Viernes 14 Diciembre 2018

El tercer Domingo del Tiempo Ordinario Mons. Oscar Aparicio, Arzobispo de Cochabamba, durante la Eucaristía dominical invitó a oír el llamado del Señor que constantemente nos hace y hacer presente el Reino de Dios en este mundo.

El Arzobispo mencionó que es una palabra que nos invita a vivir la vocación del cristiano de seguir al Señor. “Es el llamado que el mismo Señor hace a todo el género humano, a ser parte de este Reino de Dios”. “Que teniendo al Señor, no solo como el Maestro y Señor sino como aquel que habita en nuestra vida, que conduce nuestros pasos, que ilumina nuestro caminar, es el que nos da alegría y nos da sentido”. Expresó que el Señor nos invita, en la libertad, de convertirnos en discípulos misioneros o rechazar la invitación.

Remarcó que al inicio de la vida pública del Señor, al inicio de su misión, las palabras de invitación son, que el Reino del Señor está cerca, conviértanse. “Dios en este mundo está presente, quien conduce la historia es Dios, quien ha creado este mundo y ha creado al ser humano es Dios. En las manos de Él habitamos y somos conducidos” refiriéndose a que hay un plan de parte de Dios para el ser humano. “Este Dios en este mundo deberá reinar”.

Destacó la importancia de un Dios que siendo padre, exige a sus hijos puedan reconocerse hermanos entre ellos. “Por eso la división, la fragmentación. Por eso el hecho de no reconocerse entre hermanos, u odiarse es reprochable. Peor todavía si se pretende dividir a un pueblo, esto, es condenable, no es producto del Reino de Dios.”

Enfáticamente mencionó, que, incentivar al odio y la violencia es condenable, pues no es la acción de Dios. “Lo peor que puede existir en este mundo es la guerra fratricida, de no reconocerse como hermanos”.

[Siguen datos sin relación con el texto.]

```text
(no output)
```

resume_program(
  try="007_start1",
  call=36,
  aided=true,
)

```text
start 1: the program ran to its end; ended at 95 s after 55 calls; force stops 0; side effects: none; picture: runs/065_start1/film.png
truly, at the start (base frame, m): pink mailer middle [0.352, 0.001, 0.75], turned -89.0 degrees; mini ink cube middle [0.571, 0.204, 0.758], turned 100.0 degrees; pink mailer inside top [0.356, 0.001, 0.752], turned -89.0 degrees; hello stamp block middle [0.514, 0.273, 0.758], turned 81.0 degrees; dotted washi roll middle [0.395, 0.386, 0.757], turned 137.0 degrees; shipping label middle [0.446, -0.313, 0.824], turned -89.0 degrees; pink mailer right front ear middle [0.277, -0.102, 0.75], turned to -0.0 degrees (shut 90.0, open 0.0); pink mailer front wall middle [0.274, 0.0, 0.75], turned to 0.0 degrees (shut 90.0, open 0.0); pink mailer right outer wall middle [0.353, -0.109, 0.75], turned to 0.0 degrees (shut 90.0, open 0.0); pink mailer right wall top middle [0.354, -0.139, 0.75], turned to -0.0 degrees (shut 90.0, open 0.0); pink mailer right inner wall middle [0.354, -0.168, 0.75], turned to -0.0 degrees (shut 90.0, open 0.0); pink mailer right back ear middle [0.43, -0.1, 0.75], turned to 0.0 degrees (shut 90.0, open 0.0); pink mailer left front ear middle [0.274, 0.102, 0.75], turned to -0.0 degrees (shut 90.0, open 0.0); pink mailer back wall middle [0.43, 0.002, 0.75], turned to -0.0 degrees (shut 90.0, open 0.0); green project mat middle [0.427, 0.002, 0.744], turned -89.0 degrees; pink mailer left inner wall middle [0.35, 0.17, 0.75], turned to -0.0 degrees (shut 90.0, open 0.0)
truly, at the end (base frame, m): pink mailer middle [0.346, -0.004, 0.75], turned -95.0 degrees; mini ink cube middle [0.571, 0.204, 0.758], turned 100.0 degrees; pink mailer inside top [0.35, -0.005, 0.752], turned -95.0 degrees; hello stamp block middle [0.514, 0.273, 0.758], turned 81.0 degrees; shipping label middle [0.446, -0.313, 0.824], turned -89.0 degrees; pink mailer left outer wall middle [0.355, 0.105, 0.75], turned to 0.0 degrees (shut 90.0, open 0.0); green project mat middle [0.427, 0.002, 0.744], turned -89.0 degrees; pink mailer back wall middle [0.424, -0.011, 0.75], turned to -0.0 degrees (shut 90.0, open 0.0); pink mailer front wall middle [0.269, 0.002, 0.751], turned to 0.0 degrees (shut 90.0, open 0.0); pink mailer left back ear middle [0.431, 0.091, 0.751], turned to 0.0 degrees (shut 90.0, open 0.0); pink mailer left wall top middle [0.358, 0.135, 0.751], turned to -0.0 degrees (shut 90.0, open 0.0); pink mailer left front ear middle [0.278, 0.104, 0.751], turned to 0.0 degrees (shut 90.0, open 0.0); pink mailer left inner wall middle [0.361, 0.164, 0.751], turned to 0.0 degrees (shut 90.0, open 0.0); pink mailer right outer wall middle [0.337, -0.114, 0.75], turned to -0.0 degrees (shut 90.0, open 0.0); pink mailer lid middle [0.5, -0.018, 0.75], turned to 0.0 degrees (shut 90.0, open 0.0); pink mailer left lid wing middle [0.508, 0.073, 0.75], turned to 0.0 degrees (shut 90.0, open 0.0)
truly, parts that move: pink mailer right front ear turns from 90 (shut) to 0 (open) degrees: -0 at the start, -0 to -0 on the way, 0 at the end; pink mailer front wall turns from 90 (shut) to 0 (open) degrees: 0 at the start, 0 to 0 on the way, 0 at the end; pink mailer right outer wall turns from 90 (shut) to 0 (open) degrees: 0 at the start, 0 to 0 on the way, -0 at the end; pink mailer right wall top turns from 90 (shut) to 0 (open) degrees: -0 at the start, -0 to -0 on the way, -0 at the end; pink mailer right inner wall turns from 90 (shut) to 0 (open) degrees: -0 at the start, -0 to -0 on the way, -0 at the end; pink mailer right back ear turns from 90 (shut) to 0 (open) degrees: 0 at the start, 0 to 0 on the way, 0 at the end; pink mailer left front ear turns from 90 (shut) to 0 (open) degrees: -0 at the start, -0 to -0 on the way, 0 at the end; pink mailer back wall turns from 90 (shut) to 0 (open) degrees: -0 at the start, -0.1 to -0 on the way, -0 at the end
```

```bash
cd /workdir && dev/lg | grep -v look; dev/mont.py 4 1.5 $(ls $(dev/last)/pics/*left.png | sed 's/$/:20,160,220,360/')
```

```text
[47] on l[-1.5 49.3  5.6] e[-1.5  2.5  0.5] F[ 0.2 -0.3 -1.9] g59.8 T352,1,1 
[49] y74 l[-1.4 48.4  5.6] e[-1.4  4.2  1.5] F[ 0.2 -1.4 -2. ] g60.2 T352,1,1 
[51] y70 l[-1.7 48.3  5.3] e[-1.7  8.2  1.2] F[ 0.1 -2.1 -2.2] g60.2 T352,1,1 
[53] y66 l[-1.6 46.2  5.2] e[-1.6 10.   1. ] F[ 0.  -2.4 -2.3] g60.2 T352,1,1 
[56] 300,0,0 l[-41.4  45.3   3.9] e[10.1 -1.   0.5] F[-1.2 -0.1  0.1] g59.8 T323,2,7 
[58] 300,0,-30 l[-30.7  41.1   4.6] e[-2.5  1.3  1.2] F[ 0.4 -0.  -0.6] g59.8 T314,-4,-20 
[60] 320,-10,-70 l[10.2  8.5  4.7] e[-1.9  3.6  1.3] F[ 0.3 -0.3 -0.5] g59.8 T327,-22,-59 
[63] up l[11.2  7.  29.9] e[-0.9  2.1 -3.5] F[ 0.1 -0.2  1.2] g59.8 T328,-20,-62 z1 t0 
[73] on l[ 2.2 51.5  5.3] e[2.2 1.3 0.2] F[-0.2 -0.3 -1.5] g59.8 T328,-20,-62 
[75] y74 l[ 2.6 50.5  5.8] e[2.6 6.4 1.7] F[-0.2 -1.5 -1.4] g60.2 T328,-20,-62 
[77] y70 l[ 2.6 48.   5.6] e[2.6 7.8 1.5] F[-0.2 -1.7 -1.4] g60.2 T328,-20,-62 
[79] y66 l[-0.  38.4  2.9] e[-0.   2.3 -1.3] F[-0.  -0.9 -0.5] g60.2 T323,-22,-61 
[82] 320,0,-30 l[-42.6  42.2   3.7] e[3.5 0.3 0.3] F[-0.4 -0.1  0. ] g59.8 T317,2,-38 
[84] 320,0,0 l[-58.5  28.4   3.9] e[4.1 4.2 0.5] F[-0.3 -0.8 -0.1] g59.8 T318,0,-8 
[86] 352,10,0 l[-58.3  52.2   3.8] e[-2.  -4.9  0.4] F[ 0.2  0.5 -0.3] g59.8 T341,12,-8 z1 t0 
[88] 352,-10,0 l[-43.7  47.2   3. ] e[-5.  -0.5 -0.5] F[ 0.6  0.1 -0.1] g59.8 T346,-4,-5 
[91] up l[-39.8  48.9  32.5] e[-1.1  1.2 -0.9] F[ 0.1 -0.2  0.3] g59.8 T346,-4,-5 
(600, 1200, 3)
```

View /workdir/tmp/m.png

Refiriéndose al pueblo de Nínive, de la primera lectura, mencionó que es un pueblo que vivió bajo sus fuerzas, bajo su poderío y se corrompió. “Se ha alejado de los planes de Dios”. Sin embargo el pueblo se convierte, cambia de proceder". “Reconocer que somos limitados, reconocer que estamos dependiendo del amor de la justicia de Dios, no de nuestros planes, no de nuestro dinero, de nuestras constituciones, no de nuestros estatutos, poder económico, de nuestra inteligencia o de nuestros títulos. Convertirse es mirar a Dios, reconocerse como hijos, no como si fuéramos dioses”.

En relación a ello señaló “Conviértanse que el Reino de Dios está cerca, es propiamente darse cuenta que los destinos de la patria y de cualquier familia está también en este reinado de Dios, que nos ha ofrecido”

Invitó a cumplir la misión del creyente, de hacer presente el reino de Dios en este mundo: “Si estamos rezando por la paz en Bolivia, por la unidad en Bolivia, hacemos bien. Es parte de nuestra vocación. Si nosotros levantamos la voz diciendo que no queremos el odio, la fragmentación, que no aceptamos el hecho que se empiece a querer dividir a un pueblo para beneficio de pocos, está bien lo que podamos hacer”. “Si hemos caminado por las calles para decir que queremos el respeto profundo a la vida y queremos leyes justas, que puedan también ayudarnos a nosotros y no a dividir”.

Concluyó diciendo: “Pidamos por nuestros gobernantes, que escuchen esta palabra. Pidamos que seamos constructores de una sociedad justa, fraterna, al modelo del Reino de Dios”. “Aquí se trata de reconocer que Dios nos ha dado principios fundamentales para también gobernar una ciudad”.